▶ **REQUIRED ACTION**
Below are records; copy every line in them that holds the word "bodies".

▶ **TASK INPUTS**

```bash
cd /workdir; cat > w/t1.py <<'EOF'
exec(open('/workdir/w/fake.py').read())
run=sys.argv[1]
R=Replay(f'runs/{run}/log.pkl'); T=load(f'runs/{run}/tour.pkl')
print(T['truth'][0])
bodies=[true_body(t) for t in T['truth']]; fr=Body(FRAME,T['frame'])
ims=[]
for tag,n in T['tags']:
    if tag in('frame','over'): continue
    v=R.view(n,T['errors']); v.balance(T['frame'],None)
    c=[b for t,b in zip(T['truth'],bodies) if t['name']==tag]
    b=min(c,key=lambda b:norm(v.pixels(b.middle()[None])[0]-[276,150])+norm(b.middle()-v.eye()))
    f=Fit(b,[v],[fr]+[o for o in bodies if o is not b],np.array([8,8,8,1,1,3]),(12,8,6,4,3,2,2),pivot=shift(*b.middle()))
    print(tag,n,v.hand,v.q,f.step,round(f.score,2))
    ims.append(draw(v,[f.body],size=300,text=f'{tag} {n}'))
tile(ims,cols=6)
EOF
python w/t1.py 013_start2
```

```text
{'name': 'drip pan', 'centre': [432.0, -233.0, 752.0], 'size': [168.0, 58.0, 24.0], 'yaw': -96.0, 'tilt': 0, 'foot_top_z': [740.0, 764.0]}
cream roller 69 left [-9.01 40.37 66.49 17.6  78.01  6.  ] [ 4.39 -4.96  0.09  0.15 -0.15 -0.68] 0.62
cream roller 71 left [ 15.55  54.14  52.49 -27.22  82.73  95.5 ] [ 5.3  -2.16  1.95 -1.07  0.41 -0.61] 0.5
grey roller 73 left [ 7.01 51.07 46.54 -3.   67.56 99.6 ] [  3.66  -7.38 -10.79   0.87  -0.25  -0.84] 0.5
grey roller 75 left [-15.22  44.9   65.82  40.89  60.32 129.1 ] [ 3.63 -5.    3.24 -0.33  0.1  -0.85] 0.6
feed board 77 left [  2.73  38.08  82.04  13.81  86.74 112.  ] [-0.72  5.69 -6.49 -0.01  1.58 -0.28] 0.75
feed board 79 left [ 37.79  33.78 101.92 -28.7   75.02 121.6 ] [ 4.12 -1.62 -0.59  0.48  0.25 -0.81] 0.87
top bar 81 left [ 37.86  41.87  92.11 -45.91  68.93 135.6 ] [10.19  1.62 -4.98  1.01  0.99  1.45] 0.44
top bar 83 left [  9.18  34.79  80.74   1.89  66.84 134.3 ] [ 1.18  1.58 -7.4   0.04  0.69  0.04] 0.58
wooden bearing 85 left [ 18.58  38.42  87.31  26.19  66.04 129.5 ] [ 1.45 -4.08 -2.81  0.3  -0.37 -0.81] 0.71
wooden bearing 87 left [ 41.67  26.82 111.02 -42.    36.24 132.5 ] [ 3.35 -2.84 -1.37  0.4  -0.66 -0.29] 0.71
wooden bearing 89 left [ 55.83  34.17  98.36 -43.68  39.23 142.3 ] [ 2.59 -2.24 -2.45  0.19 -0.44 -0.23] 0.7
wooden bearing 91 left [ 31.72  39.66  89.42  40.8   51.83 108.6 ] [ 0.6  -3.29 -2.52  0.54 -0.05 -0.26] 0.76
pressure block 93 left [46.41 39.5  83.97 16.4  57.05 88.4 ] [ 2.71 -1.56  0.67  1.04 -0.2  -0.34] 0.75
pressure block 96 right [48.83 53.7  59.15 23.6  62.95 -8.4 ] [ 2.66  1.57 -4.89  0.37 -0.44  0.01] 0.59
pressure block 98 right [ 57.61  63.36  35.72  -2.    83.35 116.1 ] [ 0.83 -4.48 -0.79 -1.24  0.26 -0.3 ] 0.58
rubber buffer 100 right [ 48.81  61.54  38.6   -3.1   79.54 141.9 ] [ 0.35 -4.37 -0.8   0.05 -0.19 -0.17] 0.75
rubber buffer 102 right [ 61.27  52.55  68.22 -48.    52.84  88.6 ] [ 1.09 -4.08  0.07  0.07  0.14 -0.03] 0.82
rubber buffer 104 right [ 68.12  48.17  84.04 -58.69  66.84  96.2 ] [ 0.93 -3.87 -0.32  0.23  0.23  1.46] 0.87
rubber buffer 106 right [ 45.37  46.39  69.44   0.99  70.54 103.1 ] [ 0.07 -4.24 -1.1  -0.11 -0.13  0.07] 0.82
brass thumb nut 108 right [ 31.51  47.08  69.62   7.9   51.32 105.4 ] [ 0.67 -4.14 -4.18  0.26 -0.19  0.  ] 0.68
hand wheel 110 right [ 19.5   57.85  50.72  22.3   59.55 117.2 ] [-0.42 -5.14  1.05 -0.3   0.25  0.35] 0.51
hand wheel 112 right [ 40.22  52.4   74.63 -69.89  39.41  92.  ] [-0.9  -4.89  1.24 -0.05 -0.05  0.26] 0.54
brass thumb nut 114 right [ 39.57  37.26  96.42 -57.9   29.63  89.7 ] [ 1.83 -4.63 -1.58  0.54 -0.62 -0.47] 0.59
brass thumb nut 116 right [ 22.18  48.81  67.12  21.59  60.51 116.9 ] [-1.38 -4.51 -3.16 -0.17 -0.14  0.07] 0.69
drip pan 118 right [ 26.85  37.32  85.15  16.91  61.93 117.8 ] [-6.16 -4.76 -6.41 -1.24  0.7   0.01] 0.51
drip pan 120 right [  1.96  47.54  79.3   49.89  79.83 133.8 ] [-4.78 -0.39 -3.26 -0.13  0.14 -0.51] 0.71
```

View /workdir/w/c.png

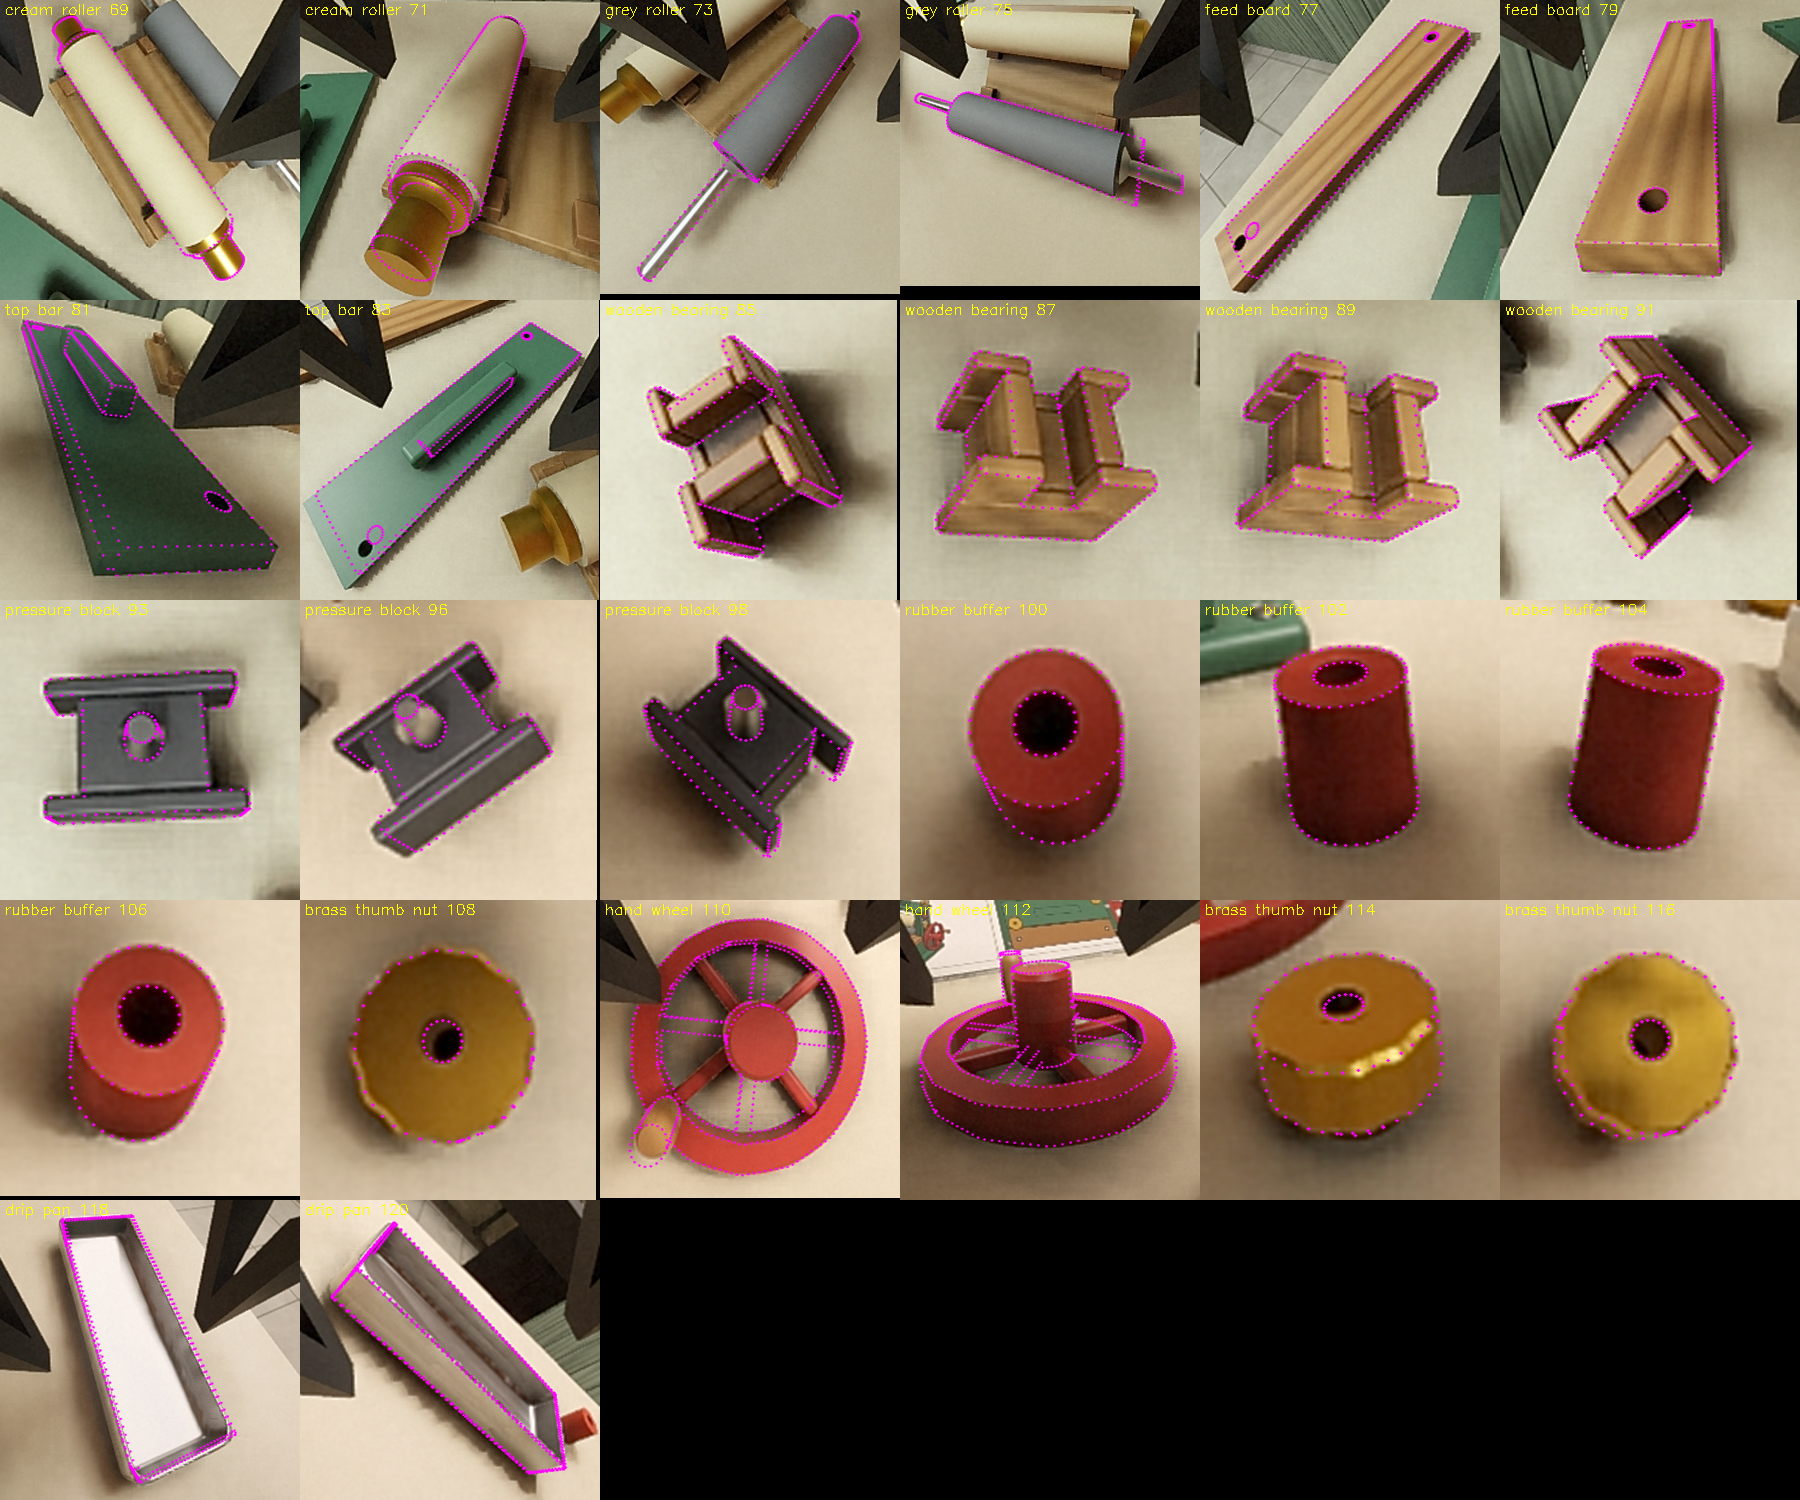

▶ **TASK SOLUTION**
bodies=[true_body(t) for t in T['truth']]; fr=Body(FRAME,T['frame'])
    c=[b for t,b in zip(T['truth'],bodies) if t['name']==tag]
    f=Fit(b,[v],[fr]+[o for o in bodies if o is not b],np.array([8,8,8,1,1,3]),(12,8,6,4,3,2,2),pivot=shift(*b.middle()))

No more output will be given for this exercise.